Plus récemment, votre mandat de Président du Comité de direction a lui aussi été traversé par plusieurs crises. Comment piloter dans ces conditions ? 

Quelques mois après ma nomination, nous sommes entrés dans la crise du Covid, durant laquelle nous avons rapidement réussi à rester opérationnels afin de servir nos clients. Au cours de cette période, j’ai notamment lancé les discussions pour fédérer les principales banques de la Place afin de mettre en place un moratoire sur les crédits bancaires en vue de soulager nos clients entrepreneurs qui n’avaient plus aucune visibilité sur leur avenir. Nous avons ensuite été frappés par une crise géopolitique avec le conflit en Ukraine. Nous avons toutefois maintenu le cap, en travaillant à la transformation de la banque dans un environnement où les taux d’intérêt étaient au plus bas, voire négatifs pour certains clients... Aujourd’hui, la courbe s’est inversée, amenant une autre crise, immobilière cette fois… Les crises se succèdent. Le défi, pour des organisations comme la nôtre, est de déployer des stratégies qui nous permettent de nous adapter et de continuer à servir nos clients au mieux. L’objectif est atteint. Les bénéfices réalisés en 2023 nous permettront d’autofinancer nos projets à venir, notamment en matière de digitalisation et d’amélioration du service au client.

En la matière, la banque a d’ailleurs franchi un cap important en 2023, avec la mise en production de son nouveau Core Banking System. En quoi cette transformation était-elle nécessaire ?
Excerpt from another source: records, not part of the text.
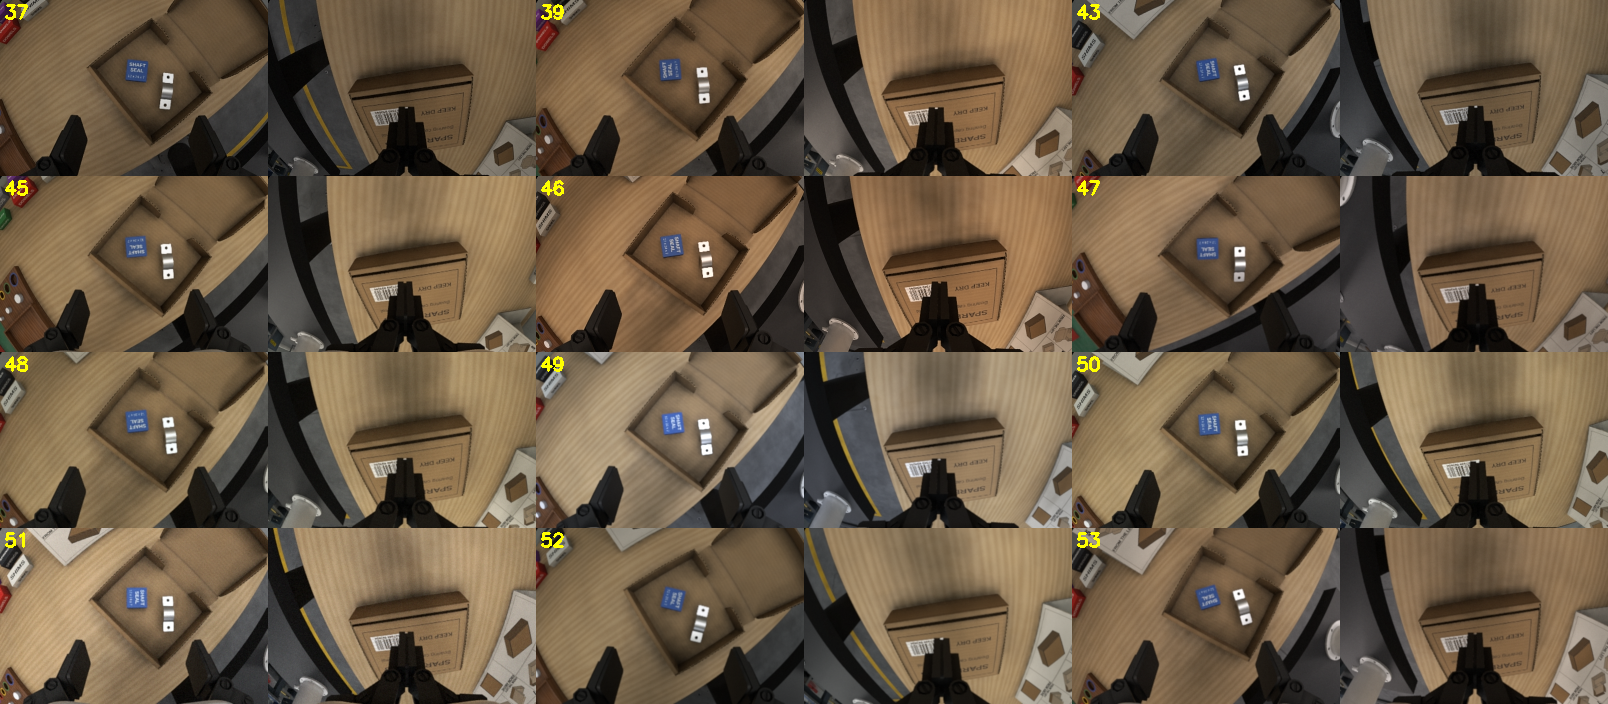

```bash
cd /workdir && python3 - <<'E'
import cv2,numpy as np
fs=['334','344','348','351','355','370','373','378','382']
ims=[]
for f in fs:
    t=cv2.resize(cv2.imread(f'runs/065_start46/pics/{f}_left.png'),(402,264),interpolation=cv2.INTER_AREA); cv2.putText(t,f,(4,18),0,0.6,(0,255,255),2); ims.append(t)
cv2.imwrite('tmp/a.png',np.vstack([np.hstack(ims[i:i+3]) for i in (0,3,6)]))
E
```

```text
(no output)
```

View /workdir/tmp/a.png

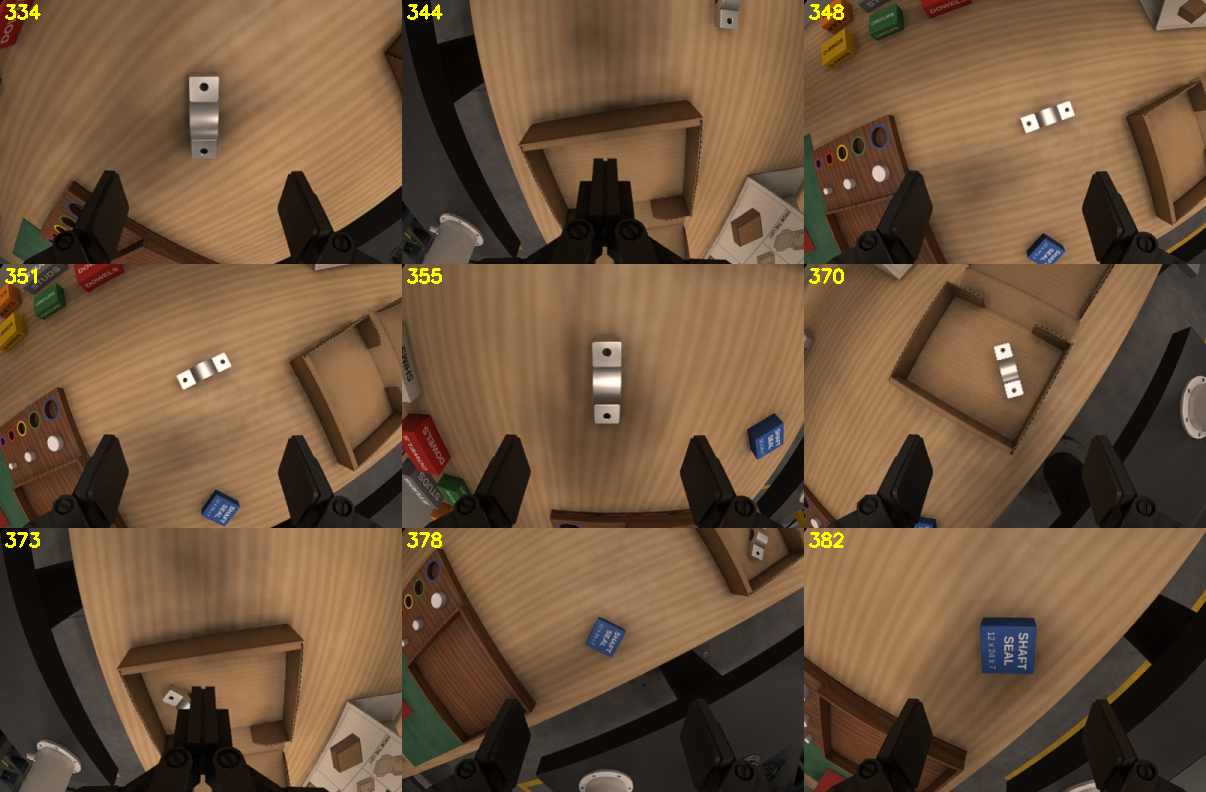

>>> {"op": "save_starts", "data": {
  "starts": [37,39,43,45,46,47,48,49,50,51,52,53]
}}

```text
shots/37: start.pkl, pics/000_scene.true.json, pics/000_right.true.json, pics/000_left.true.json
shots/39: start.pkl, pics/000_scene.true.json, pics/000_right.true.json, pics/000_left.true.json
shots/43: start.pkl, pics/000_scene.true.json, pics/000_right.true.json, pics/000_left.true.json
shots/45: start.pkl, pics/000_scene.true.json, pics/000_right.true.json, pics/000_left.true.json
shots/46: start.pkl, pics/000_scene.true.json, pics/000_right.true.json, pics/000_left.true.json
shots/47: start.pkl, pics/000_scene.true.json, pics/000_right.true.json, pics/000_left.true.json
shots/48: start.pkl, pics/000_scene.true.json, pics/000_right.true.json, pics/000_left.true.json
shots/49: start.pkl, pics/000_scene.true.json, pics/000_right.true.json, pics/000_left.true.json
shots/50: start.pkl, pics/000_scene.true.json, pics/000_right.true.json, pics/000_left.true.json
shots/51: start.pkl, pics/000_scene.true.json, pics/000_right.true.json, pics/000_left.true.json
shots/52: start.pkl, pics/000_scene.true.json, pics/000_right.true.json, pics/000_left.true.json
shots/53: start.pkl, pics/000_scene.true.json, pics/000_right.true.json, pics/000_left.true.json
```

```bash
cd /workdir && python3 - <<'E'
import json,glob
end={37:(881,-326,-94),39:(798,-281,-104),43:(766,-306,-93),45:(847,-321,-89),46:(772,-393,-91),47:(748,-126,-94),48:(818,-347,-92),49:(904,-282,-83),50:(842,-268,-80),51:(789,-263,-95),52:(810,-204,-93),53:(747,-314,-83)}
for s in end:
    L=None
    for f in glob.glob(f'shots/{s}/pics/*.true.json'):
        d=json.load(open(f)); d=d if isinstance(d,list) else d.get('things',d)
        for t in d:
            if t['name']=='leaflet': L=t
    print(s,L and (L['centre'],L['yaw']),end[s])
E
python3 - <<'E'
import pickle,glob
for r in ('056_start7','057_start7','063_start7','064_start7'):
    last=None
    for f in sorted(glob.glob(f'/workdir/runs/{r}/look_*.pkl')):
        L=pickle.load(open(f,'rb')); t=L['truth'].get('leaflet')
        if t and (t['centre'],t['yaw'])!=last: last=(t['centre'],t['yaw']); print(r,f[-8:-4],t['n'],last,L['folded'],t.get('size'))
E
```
Ce n’était pas nécessaire, mais indispensable. Notre nouveau Core Banking System va nous permettre d’entrer dans une nouvelle ère, celle de l’Open Banking. Une banque moderne se doit d’être présente sur le marché au bon moment, avec l’offre de produits et services qui répond parfaitement aux attentes de ses clients. Pour poursuivre notre développement, nous devons être en capacité d’intégrer plus facilement des solutions externes, en mode plug and play. Cet investissement de plusieurs centaines de millions d’euros va tout simplement nous permettre d’évoluer rapidement dans un monde en perpétuel mouvement avec, à terme, des opportunités de mutualisation. Il va surtout nous permettre de nous concentrer pleinement sur les besoins de nos clients, avec la volonté d’accompagner et de faciliter leur propre transition, à la fois digitale, sociétale et environnementale.

Comment envisagez-vous votre avenir ?

Diriger une banque comme la BIL, cela ne relève pas du one-man-show. C’est un travail d’équipe. Cela exige de faire émerger l’intelligence collective. Personnellement, je quitte des fonctions exécutives pour me diriger davantage vers la supervision. Une nouvelle organisation est déjà en place afin de poursuivre le développement de nos activités, au Luxembourg, en Suisse et en Chine, en s’appuyant sur des fondations solides, avec la volonté d’être plus que jamais à l’écoute de nos clients.